What to sow and plant in January
- Plant out another lot of dwarf Beans and Basil. Another one or two Tomato, Cucumber and/or Zucchini. Really useful crops these.
- Direct sow Salads (choose heat lovers like Tree lettuce, Merveille de Quarter Saison, Drunken Woman, Oak Leaf, Summer Queen), and another lot of Rocket, Radish and Coriander. All on the shady side.
- Direct sow Beetroot. Use your edges for this, unless you need a heap to pickle/ bottle you don’t need a whole bed. Such a small efficient crop, they can be squeezed in anywhere.
- Tray sow Winter leeks and Autumn brassicas.
- Make compost for Autumn plantings.
- Toss another lot of flower seed about to continue the fodder for the bees et all, and for the sheer pleasure flowers bring your good self. Stock, snapdragon, calendula, borage, primula, and chamomile … so many options here!
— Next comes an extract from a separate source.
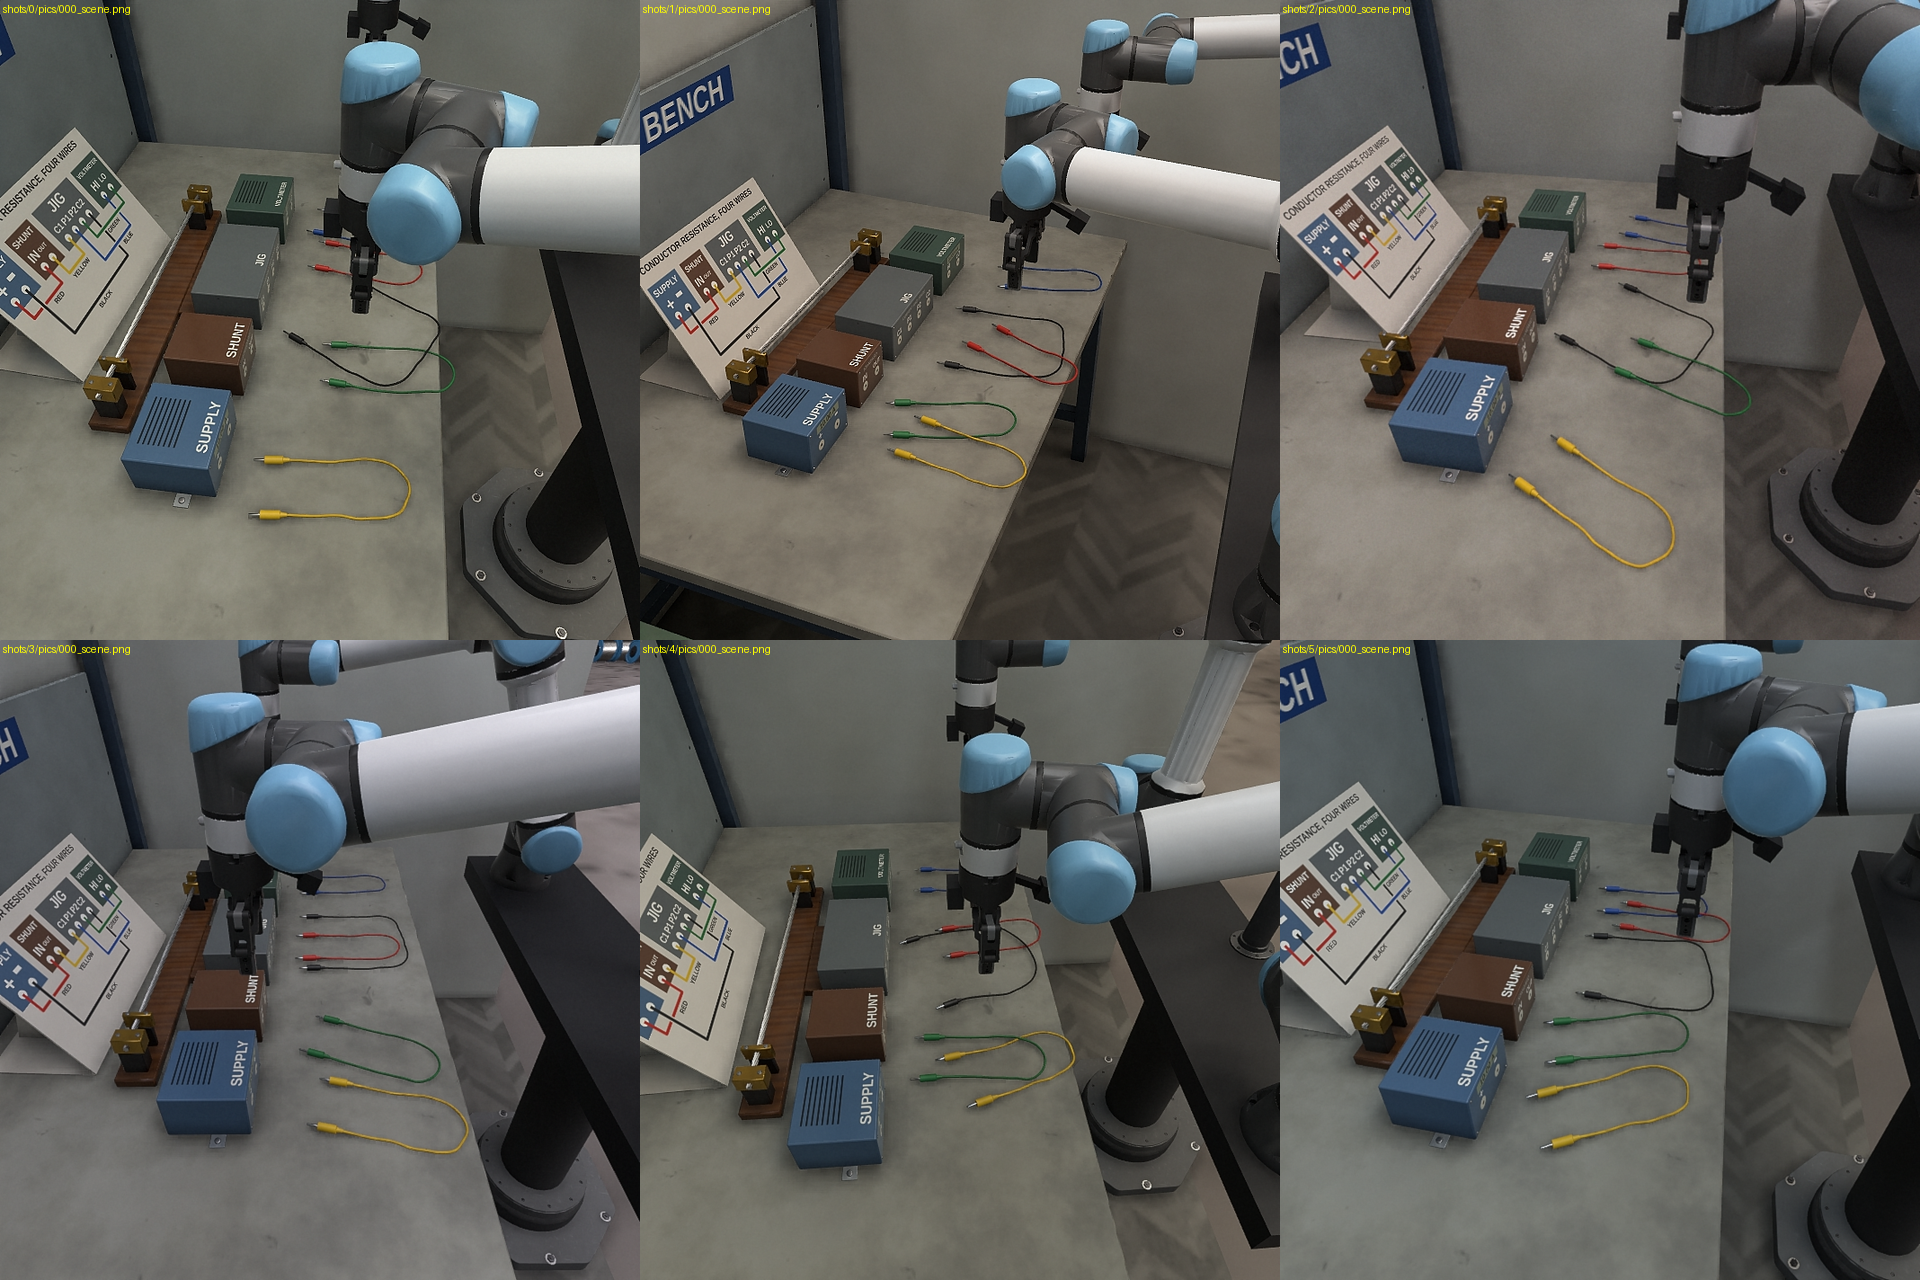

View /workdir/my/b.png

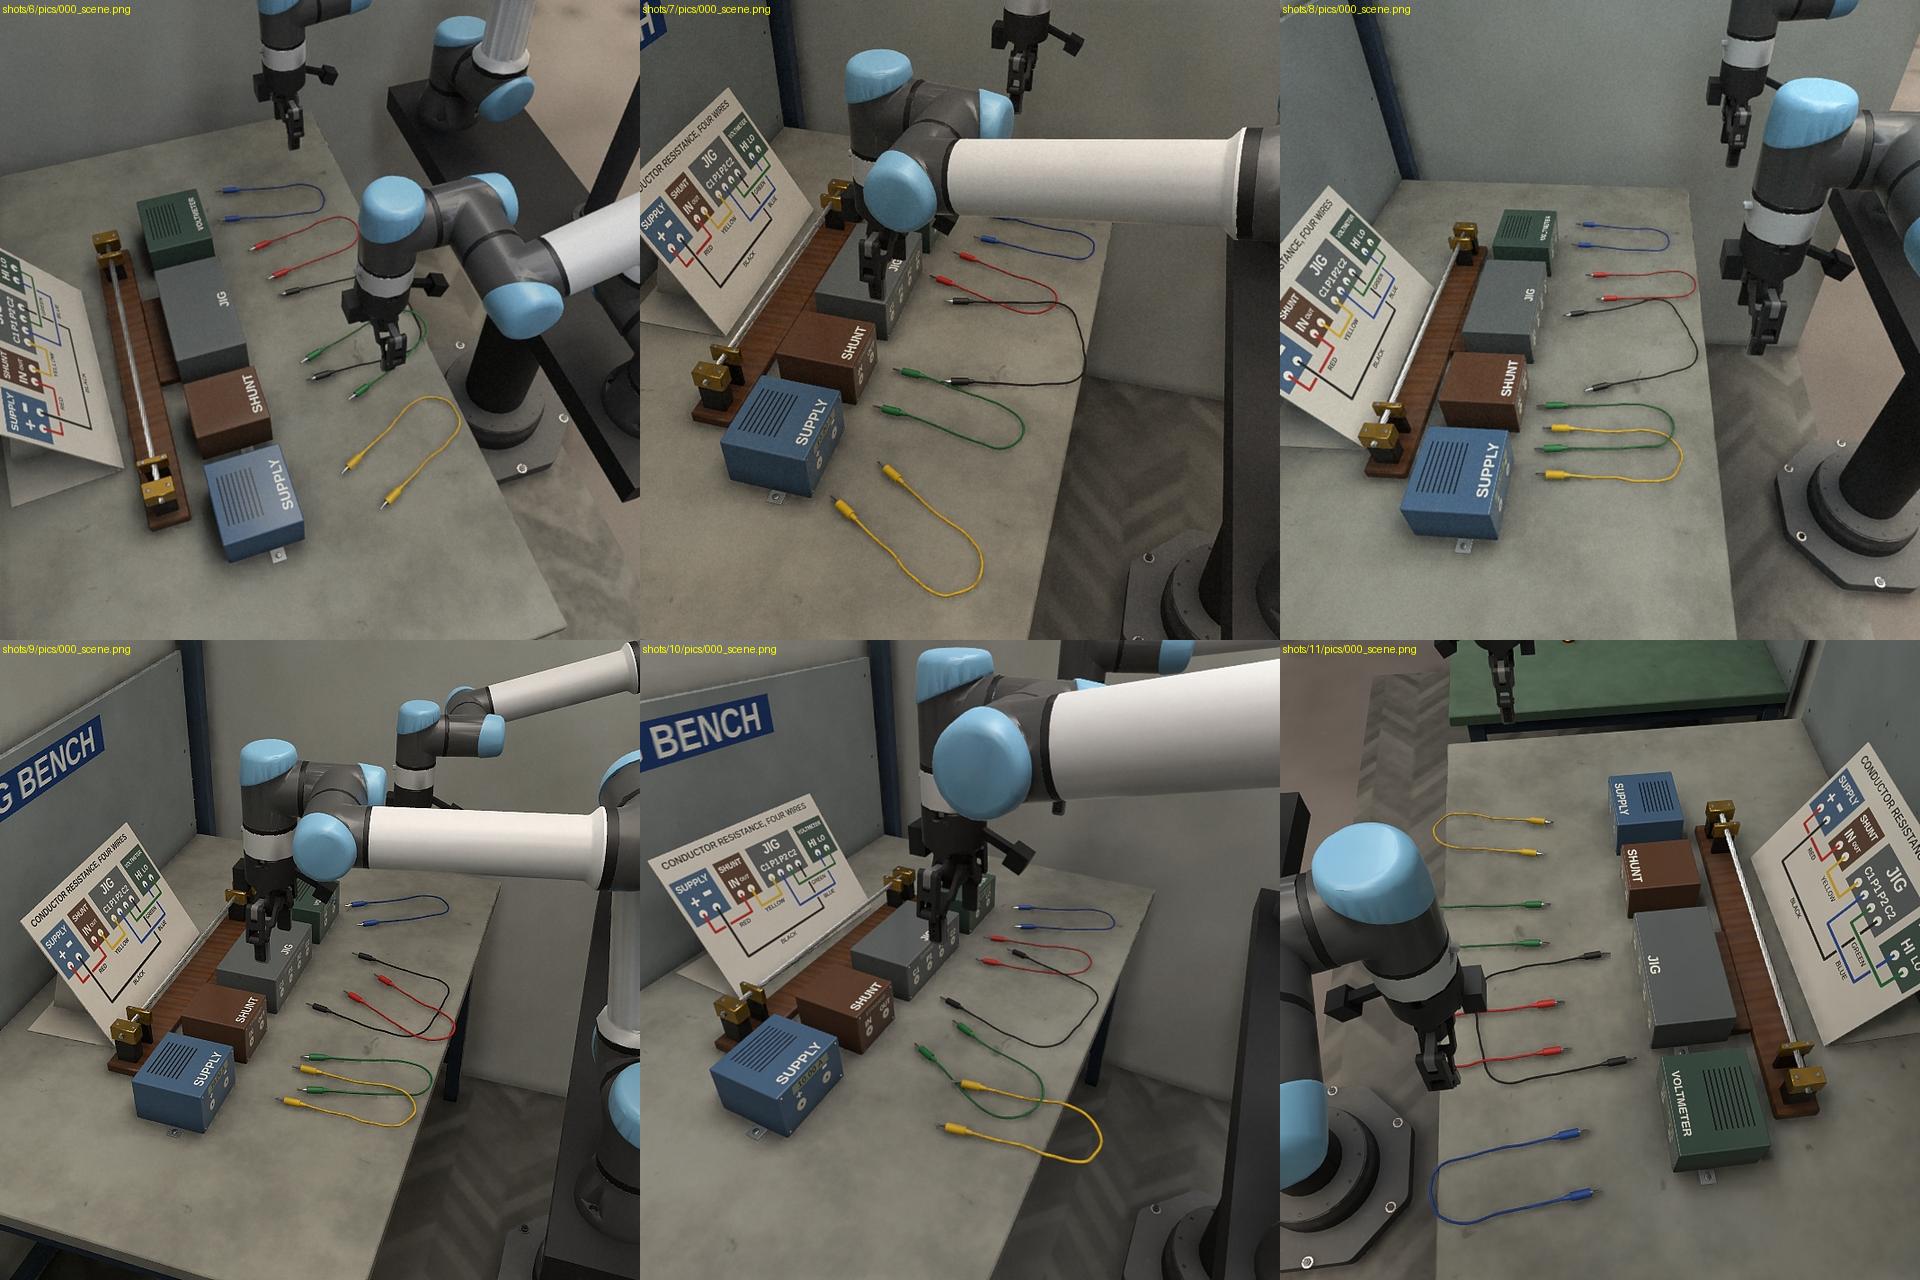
Choose vigorous self-seeders as opposed to fussy, fancy things. This way you only need sow once, and enjoy them ever more. Self-sufficient plants we love and adore.
Find garlic seed
My darling friends – it’s no good coming to me in May or June asking where to get garlic seed, by then all the good stuff has sold out. Start the hunt now! Mid January brings cured garlic to the farmers markets, use this for planting. For good quality, heritage garlic seed get on the email lists at Sethas Seeds or Country Trading.
Manage pests + weeds for peace of mind
Should you be going away, do these three things before you head off
- a Neem spray (or whatever you use) to keep pests in hand
- a seaweed liquid feed
- mulch everything
Get ready for hungry brassica’s – two ways:
- Sow a legume greencrop (+ lime if you are on clay soils). Cut it down in about 6 weeks – right about flowering time, then aerate the bed, spread compost + minerals + mulch with the greencrop. Leave to settle before planting out.
- Or aerate the bed, give it a good water if need be (for best do this on a rainy day) and cover the whole bed in rotten manure. Mulch generously and leave it to percolate for 6 weeks or so.
I start planting out brassica’s late January/ early February and sow a mixed tray (2 or 3 each of cauli, cabbage, broccoli) every 3 or so weeks for regular harvests Autumn through Spring.
A few fruity bits
- Trim your espaliers as they do another shoot up
- Trim off strawberry runners to keep your strawberry plants energised. You can of course pot these up.
- Feed citrus and thin fruits on young trees.
- Pluck fruits off 1 or 2 year old Avocado trees. It takes alot of carbs to produce flowers and new leaf buds – a big ask for a little tree. At the same time give it a feed with a full spectrum mineral fertiliser. Let your young Avo put its mojo into new shoots instead of fruits, to build a strong canopy.